In a month overflowing with superb mysteries and thrillers, a deliciously evil boarding school-set thriller and a pitch-perfect espionage novel rise to the top.
Love gone terribly wrong is at the heart of two paranoid thrillers that ask: Is a fresh start possible if you don’t fully reckon with the past? Two female protagonists contend with corrosive lies, nefarious intentions and gaslighting galore as they struggle to drag long-buried secrets into the light.
Reading Darby Kane’s The Replacement Wife is like looking at the world through a window that’s blurry with the lingering fingerprints of traumas past and suspicions present.
Narrator Elisa Wright spends her days feeling fragile and distressed, still reeling from a horrific event at her workplace 11 months ago. But things have been looking up: She’s focusing on caring for her son, Nate, and has even ventured out of the house for an occasional errand or lunch with her husband, Harris.
Despite these improvements, Elisa grapples with a disturbing question that her gut won’t let her push aside. Is her brother-in-law Josh a good guy with very bad luck . . . or is he a charming sociopath with a penchant for murdering women he professes to love?
Elisa knows it’s a wild-sounding train of thought, one Harris is extra-loath to entertain because his and Josh’s lives are so enmeshed. But she’s always wondered if there was more to the story Josh told them when his fiancée, Abby, disappeared seven months ago, leaving without a goodbye to Elisa, her close friend. Now Josh has a new girlfriend named Rachel with whom he’s already quite serious. Does Rachel know about Abby—or Candace, Josh’s wife who died in an accident at home?
Determined to protect Rachel, Elisa struggles to appear supportive of the new relationship while searching for clues and clarity. It isn’t easy, especially with everyone looking askance at her whenever she wants privacy (read: an opportunity for serious snooping). She can’t tell if she’s paranoid, or getting close to a terrible reality.
Kane has created a compellingly claustrophobic thriller rife with gleeful misdirects, possible gaslighting and plenty of damaging secrets. Readers will feel dizzy and disoriented right along with Elisa as she tries to discern whether her instincts are steering her in the right direction or putting her in the path of danger, all while hoping against hope that she’ll figure it out before it’s too late for Rachel—or herself.
The three women in Leah Konen’s The Perfect Escape venture farther from home than Elisa does, but not as far as they’d like.
Sam, Margaret and Diana don’t know each other that well, but they’ve bonded over a few months of intense venting and drinking sessions concerning the sad state of their respective relationships. A Saratoga Springs girls’ weekend, complete with spa treatments and margaritas, sounds like a logical next step in their quest to shake off the tarnish left by love’s demise. What could go wrong?
The trio merrily sets off from New York City, but just a couple of hours north in the small town of Catskill, Margaret loses the keys to their rental car. No others are available nearby, so Diana suggests a pivot: They’ll rent a house for the night, go out for some fun and figure out the rest of their trip in the morning.
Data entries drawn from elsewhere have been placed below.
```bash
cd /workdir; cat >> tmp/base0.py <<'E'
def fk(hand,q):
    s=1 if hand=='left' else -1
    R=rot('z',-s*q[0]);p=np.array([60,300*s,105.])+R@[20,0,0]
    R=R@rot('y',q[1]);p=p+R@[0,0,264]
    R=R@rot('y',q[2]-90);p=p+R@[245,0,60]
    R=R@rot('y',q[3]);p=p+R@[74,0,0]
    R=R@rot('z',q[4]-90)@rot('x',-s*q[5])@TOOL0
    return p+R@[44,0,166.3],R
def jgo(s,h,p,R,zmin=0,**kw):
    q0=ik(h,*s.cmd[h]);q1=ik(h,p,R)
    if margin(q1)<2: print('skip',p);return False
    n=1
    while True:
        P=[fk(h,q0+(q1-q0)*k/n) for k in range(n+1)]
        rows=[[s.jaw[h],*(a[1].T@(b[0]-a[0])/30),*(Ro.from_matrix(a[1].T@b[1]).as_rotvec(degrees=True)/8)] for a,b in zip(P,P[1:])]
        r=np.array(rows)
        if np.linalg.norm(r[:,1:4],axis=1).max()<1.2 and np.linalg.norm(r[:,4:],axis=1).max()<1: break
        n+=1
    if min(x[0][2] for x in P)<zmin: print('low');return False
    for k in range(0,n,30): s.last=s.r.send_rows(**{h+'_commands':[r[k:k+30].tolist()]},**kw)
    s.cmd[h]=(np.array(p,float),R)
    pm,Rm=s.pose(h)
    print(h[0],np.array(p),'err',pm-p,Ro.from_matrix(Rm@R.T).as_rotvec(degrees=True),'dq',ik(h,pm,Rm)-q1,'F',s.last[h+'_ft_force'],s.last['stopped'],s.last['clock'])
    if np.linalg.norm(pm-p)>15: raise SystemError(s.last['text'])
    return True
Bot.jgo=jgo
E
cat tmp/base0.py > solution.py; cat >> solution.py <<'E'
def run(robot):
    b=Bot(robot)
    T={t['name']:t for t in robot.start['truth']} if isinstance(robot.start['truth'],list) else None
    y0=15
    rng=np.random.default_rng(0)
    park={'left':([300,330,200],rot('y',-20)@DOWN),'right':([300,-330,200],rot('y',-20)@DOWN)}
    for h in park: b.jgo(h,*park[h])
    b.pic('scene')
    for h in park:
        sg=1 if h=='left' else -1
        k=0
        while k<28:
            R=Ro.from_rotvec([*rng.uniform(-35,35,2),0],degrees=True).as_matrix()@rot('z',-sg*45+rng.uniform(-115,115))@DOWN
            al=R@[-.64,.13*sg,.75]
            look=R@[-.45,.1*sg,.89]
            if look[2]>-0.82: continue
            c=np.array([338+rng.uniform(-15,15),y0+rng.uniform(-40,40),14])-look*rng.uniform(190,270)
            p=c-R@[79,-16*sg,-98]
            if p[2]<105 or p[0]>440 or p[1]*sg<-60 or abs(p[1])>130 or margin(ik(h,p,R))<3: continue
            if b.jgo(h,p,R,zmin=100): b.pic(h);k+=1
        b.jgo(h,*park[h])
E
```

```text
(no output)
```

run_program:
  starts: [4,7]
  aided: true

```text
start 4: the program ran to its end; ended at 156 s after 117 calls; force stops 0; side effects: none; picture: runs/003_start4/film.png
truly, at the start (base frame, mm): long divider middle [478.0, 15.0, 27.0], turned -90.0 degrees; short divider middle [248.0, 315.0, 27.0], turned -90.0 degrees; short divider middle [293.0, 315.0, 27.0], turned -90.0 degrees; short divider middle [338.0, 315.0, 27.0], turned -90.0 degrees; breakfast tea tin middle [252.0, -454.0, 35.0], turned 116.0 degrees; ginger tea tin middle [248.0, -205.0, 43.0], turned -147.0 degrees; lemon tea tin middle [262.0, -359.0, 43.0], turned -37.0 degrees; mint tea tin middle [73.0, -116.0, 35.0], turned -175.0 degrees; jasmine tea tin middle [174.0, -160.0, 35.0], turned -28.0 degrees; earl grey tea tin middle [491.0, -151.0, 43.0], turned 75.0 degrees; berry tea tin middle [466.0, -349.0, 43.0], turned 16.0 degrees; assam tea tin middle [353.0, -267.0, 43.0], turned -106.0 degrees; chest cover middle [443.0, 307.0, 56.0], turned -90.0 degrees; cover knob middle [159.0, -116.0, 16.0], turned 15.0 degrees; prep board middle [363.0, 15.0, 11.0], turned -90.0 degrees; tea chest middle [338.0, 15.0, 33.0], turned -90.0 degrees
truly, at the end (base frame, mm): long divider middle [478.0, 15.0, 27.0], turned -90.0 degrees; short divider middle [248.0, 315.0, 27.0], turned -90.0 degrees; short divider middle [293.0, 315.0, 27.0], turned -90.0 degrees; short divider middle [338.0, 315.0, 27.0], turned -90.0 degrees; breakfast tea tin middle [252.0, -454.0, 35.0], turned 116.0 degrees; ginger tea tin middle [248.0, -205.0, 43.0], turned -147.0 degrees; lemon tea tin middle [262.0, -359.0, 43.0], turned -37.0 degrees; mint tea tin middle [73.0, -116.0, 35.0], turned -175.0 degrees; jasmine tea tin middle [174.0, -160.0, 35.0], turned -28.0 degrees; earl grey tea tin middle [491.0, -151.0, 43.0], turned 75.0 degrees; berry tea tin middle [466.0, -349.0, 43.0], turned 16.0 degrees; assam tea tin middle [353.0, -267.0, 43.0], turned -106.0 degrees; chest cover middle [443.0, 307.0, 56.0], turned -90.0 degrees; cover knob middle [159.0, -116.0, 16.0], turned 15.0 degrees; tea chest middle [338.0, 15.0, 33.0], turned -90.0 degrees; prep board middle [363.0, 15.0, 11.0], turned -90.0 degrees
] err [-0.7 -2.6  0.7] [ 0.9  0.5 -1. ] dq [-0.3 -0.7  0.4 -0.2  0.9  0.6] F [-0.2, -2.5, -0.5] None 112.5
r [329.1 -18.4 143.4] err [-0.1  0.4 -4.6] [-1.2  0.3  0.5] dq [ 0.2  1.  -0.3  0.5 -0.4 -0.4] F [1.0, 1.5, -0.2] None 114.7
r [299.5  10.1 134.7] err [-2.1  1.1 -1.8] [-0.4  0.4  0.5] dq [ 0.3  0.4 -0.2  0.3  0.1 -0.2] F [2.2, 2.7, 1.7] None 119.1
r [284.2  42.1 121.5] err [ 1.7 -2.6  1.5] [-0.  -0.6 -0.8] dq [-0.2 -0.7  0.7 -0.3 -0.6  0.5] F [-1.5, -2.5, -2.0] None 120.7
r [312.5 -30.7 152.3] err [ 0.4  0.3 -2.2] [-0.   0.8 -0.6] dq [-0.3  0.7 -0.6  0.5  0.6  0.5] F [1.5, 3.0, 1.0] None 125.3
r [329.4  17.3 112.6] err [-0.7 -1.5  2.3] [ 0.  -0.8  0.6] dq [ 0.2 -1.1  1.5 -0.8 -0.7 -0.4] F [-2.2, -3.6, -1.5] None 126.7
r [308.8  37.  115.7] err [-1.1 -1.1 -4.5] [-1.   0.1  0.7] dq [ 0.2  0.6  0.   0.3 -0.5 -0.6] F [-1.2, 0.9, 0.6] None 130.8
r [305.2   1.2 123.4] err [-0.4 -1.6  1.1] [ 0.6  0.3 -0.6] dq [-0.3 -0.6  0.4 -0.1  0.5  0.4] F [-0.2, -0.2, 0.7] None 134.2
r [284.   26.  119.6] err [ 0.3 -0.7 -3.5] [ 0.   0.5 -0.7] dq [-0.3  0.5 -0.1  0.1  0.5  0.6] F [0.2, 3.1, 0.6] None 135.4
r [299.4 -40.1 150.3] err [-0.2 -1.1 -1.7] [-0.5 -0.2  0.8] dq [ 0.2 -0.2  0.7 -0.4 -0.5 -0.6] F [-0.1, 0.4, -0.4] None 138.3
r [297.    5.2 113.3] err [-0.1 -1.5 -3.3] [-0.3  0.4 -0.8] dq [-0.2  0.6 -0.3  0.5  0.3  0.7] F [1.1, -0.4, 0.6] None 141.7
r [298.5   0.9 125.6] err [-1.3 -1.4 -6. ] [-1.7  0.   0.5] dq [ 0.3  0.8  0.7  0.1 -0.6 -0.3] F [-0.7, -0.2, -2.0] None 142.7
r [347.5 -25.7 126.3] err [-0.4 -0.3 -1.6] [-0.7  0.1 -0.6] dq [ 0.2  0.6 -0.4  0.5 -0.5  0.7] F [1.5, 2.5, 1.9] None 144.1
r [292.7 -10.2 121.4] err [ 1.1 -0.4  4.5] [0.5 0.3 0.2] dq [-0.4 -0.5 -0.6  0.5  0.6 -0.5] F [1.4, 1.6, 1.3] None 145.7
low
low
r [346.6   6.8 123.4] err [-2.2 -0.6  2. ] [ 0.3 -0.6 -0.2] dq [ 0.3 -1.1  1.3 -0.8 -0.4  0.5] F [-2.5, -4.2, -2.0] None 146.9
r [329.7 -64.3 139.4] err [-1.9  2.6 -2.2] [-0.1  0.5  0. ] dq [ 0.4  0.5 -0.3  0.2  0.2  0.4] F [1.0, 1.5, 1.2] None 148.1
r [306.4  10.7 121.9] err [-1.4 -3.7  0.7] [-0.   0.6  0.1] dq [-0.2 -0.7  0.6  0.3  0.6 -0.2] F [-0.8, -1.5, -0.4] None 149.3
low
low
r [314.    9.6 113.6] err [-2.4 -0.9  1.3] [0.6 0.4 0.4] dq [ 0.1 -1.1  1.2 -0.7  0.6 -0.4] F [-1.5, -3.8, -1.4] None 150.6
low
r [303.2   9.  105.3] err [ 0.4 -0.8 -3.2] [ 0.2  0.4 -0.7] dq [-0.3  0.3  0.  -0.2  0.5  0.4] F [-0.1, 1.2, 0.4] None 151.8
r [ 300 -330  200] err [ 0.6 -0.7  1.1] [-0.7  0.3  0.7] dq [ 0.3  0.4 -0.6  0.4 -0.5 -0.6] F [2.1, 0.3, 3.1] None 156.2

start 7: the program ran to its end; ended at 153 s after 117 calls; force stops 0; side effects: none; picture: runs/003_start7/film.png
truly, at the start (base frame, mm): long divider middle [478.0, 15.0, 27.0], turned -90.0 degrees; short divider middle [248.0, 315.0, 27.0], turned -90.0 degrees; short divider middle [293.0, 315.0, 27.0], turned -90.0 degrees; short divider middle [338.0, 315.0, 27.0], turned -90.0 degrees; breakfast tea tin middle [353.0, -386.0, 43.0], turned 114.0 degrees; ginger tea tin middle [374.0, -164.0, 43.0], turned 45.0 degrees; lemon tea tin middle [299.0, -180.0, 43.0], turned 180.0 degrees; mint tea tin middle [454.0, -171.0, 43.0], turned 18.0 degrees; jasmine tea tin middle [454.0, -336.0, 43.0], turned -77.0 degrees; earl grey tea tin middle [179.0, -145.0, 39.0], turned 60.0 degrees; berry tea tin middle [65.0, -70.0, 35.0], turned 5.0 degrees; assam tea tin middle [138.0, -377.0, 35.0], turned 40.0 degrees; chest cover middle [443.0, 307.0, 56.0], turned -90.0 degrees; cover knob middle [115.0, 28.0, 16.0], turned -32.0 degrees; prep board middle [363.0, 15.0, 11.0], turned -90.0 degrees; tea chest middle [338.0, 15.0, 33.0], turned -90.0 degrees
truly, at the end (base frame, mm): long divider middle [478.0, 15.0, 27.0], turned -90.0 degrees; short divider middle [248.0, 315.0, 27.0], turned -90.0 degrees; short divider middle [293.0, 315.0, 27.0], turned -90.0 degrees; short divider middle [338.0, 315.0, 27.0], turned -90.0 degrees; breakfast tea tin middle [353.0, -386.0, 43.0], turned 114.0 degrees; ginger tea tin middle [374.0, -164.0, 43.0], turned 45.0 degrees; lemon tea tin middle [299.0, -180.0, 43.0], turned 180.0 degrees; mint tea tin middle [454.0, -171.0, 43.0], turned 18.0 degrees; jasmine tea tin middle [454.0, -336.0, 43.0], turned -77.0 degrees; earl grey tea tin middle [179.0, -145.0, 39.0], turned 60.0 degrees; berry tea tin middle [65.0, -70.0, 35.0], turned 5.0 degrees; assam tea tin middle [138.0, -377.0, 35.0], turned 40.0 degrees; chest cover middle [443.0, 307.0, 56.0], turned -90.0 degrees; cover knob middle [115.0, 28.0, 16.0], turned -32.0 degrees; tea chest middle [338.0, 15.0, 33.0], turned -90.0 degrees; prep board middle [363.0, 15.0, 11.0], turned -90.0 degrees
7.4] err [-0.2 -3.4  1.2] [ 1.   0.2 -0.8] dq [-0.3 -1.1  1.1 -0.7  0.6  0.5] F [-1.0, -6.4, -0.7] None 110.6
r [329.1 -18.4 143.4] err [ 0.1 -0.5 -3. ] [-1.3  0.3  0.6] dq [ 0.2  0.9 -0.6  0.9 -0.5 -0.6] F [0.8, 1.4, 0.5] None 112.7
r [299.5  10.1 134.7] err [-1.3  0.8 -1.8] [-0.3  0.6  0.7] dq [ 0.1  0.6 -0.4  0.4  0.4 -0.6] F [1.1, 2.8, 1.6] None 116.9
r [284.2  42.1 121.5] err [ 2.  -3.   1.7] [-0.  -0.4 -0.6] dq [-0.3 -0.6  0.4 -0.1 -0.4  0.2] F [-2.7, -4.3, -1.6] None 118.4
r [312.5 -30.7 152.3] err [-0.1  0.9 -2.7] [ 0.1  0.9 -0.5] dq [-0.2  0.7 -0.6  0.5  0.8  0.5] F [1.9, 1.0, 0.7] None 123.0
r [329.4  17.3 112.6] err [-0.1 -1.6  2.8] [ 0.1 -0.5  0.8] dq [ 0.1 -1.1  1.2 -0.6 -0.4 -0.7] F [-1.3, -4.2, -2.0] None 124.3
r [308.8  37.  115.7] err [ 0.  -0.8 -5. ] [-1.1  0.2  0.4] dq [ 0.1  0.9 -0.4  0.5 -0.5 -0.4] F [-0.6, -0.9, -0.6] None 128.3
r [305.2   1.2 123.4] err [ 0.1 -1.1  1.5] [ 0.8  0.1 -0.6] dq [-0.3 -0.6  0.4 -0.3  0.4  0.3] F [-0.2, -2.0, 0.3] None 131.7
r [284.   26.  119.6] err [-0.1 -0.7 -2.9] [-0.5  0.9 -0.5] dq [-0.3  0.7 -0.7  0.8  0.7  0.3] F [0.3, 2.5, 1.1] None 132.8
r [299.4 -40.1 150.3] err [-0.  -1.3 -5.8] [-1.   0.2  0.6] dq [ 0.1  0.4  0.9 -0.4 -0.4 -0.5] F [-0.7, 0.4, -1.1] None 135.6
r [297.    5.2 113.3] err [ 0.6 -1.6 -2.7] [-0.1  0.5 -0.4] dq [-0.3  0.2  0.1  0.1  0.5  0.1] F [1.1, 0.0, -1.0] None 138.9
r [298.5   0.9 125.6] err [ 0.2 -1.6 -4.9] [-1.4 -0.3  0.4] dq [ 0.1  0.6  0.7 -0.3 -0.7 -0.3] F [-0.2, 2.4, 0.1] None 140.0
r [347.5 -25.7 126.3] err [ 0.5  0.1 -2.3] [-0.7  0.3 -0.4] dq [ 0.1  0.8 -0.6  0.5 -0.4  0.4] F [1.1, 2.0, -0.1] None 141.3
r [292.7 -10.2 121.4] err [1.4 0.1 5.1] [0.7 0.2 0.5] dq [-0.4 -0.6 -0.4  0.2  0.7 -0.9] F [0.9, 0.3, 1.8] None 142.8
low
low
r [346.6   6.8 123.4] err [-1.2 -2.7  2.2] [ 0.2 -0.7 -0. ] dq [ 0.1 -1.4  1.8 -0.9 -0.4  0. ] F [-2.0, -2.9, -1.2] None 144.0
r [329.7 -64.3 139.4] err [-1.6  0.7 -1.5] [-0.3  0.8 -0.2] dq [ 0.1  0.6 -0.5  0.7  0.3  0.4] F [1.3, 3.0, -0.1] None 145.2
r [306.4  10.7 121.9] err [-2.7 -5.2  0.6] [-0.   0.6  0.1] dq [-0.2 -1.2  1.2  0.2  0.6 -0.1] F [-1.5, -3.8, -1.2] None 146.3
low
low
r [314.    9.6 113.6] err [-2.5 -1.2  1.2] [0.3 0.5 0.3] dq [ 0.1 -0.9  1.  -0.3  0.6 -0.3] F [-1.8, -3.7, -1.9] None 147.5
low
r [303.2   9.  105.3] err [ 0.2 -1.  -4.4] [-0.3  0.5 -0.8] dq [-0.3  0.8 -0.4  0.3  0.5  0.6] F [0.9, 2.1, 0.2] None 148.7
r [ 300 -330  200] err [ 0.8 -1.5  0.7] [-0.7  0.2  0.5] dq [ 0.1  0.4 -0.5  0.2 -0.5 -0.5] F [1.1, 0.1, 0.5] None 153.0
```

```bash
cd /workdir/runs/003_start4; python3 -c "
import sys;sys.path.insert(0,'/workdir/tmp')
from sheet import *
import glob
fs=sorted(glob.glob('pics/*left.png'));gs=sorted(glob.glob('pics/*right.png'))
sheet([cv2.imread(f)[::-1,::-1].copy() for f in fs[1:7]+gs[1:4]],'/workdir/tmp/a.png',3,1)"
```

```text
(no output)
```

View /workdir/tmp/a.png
It’s not what they had planned, but it’ll distract them from their crumbling relationships nonetheless, so they go to a local bar called Eamon’s for booze and adventure. Sam is especially enthused; she knows her ex-husband, Harry, lives in Catskill and is likely to see a strategically tagged Instagram post. In the meantime, Margaret grooves with a sexy local guy named Alex, and Diana sashays out to the patio.
The next morning, Sam and Margaret awake to hangovers and confusion as they realize Diana is missing. To their horror, they learn that blood has been found at Eamon’s—and suddenly, skeptical police officers are asking questions the women don’t want to answer.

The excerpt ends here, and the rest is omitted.